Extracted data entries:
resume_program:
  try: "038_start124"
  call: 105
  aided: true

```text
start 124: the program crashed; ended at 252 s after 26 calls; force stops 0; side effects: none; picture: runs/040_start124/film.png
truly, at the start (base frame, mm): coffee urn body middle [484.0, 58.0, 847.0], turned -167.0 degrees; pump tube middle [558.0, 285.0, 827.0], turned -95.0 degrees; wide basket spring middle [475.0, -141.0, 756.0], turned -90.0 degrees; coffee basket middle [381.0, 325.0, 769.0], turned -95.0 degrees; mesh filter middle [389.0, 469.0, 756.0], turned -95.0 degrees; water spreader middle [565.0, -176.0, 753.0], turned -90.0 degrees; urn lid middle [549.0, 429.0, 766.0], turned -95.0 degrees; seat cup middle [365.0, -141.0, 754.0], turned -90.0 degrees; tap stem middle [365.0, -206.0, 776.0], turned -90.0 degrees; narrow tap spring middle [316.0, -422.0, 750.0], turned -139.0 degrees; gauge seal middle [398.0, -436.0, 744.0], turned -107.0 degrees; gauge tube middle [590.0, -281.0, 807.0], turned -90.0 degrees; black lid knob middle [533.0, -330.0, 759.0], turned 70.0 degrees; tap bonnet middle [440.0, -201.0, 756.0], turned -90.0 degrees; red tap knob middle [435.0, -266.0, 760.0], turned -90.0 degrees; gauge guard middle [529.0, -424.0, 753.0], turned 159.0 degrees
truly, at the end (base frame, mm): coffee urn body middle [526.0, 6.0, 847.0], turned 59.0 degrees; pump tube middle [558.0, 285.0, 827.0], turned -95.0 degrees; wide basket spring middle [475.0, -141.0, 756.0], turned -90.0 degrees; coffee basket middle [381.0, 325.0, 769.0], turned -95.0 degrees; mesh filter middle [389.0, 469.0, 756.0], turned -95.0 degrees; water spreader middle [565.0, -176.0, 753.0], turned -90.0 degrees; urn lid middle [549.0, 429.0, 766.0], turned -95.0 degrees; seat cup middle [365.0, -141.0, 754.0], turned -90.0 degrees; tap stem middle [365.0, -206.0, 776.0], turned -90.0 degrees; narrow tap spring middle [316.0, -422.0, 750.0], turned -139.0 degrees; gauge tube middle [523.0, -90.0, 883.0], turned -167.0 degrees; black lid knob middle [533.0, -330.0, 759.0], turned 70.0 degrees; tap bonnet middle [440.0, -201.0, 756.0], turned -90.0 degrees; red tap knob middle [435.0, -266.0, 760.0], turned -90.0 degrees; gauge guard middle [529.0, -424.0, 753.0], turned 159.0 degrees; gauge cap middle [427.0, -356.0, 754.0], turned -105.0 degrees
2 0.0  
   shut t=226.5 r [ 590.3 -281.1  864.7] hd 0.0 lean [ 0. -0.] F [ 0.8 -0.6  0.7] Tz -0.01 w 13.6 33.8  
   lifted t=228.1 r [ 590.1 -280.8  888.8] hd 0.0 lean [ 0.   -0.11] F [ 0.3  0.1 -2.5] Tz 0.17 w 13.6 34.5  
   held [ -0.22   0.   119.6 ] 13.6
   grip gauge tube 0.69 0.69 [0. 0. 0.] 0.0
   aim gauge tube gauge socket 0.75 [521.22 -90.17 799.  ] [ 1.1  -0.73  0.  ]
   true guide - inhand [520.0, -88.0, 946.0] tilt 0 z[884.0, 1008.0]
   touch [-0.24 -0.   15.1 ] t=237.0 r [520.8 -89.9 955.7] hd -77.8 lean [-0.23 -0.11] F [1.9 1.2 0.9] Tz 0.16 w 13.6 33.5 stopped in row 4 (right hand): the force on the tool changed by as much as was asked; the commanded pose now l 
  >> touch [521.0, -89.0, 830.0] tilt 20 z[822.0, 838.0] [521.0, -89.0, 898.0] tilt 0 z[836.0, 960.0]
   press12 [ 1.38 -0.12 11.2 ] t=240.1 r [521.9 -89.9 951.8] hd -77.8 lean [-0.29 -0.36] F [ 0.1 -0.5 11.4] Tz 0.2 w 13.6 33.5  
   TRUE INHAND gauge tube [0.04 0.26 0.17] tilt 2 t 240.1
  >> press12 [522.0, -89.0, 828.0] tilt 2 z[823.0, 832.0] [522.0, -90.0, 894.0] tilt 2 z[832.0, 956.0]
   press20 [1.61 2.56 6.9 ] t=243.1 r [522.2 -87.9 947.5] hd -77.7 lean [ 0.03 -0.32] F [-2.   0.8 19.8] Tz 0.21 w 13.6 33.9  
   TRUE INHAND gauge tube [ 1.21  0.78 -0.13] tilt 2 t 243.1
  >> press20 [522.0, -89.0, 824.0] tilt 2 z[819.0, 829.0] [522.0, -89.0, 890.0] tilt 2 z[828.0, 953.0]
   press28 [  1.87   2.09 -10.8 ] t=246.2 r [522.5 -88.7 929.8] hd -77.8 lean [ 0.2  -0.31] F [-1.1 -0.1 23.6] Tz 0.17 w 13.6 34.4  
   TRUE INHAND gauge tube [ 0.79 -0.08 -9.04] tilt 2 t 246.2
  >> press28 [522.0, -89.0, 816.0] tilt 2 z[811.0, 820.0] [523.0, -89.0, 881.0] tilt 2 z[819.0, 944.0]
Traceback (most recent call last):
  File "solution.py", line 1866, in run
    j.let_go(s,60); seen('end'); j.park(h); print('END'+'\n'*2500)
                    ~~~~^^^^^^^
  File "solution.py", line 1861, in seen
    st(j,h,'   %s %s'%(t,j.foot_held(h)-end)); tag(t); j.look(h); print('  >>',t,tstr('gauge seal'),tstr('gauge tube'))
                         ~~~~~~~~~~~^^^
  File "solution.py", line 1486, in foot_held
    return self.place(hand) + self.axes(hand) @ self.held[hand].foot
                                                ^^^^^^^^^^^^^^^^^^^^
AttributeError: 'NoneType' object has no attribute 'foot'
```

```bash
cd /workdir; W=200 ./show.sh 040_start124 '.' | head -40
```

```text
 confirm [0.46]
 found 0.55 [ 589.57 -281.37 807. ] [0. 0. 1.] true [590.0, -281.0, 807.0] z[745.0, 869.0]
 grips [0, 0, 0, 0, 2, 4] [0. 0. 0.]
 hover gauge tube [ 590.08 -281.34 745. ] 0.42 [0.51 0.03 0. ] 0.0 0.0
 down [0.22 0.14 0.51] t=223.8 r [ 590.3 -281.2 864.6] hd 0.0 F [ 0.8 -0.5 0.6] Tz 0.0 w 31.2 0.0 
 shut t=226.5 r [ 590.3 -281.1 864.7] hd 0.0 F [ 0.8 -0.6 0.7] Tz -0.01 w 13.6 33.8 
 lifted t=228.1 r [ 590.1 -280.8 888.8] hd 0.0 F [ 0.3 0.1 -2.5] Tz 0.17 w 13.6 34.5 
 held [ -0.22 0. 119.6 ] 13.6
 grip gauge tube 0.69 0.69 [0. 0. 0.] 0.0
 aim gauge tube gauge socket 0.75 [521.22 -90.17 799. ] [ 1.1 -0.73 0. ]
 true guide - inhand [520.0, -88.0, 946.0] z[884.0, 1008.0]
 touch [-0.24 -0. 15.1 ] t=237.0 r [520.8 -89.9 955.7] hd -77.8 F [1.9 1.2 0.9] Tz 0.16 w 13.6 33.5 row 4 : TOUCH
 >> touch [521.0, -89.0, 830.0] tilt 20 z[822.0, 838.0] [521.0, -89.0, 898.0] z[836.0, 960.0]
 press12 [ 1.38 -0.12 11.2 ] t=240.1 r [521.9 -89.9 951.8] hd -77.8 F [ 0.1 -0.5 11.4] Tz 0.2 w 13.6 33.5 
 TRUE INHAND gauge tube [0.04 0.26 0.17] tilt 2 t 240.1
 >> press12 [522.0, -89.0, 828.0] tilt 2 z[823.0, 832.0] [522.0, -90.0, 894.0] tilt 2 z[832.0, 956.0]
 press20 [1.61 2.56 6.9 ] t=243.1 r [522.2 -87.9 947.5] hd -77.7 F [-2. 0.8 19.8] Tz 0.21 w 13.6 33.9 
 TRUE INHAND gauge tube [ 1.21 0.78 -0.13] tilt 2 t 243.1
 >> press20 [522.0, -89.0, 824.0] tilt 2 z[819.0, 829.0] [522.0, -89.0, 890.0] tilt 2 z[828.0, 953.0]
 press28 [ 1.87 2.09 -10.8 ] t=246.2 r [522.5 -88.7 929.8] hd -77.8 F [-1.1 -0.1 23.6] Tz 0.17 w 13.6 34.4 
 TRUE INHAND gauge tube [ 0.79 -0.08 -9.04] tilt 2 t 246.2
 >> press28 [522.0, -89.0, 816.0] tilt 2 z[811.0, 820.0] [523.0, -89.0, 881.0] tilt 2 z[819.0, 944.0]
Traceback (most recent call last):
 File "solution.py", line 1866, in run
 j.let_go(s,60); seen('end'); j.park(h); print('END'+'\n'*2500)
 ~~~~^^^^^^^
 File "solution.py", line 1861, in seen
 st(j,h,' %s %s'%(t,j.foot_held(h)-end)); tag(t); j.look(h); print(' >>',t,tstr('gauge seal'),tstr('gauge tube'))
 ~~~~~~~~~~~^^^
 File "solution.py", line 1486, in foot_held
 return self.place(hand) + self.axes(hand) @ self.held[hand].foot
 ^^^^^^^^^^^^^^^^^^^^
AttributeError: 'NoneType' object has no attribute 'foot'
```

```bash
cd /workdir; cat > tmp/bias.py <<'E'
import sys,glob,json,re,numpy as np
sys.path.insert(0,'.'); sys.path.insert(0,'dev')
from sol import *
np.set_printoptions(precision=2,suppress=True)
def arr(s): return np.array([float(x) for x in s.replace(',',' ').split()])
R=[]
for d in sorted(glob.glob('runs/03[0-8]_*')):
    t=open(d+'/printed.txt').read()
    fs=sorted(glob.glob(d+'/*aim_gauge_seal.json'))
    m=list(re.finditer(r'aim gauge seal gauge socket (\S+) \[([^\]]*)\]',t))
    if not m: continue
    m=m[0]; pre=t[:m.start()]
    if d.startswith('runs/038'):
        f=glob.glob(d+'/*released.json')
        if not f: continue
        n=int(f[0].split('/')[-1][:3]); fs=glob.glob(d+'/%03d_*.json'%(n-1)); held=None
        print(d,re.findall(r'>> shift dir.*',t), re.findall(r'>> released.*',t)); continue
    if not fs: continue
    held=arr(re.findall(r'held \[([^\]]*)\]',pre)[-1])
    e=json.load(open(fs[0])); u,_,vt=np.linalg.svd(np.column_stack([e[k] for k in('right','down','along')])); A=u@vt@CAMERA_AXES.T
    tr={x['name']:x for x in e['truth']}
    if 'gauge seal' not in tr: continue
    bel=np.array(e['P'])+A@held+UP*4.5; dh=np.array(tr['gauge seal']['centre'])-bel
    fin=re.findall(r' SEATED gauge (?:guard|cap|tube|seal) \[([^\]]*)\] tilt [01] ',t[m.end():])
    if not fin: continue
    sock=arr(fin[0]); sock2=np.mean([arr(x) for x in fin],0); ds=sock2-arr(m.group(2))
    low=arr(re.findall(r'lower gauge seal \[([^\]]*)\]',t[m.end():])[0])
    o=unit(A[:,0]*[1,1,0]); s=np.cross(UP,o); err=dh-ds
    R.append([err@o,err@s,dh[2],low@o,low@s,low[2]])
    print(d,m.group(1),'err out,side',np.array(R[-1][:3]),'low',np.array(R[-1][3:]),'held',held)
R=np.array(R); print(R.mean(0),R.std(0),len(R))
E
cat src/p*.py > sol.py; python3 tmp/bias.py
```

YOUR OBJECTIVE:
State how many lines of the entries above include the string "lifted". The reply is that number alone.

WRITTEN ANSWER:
2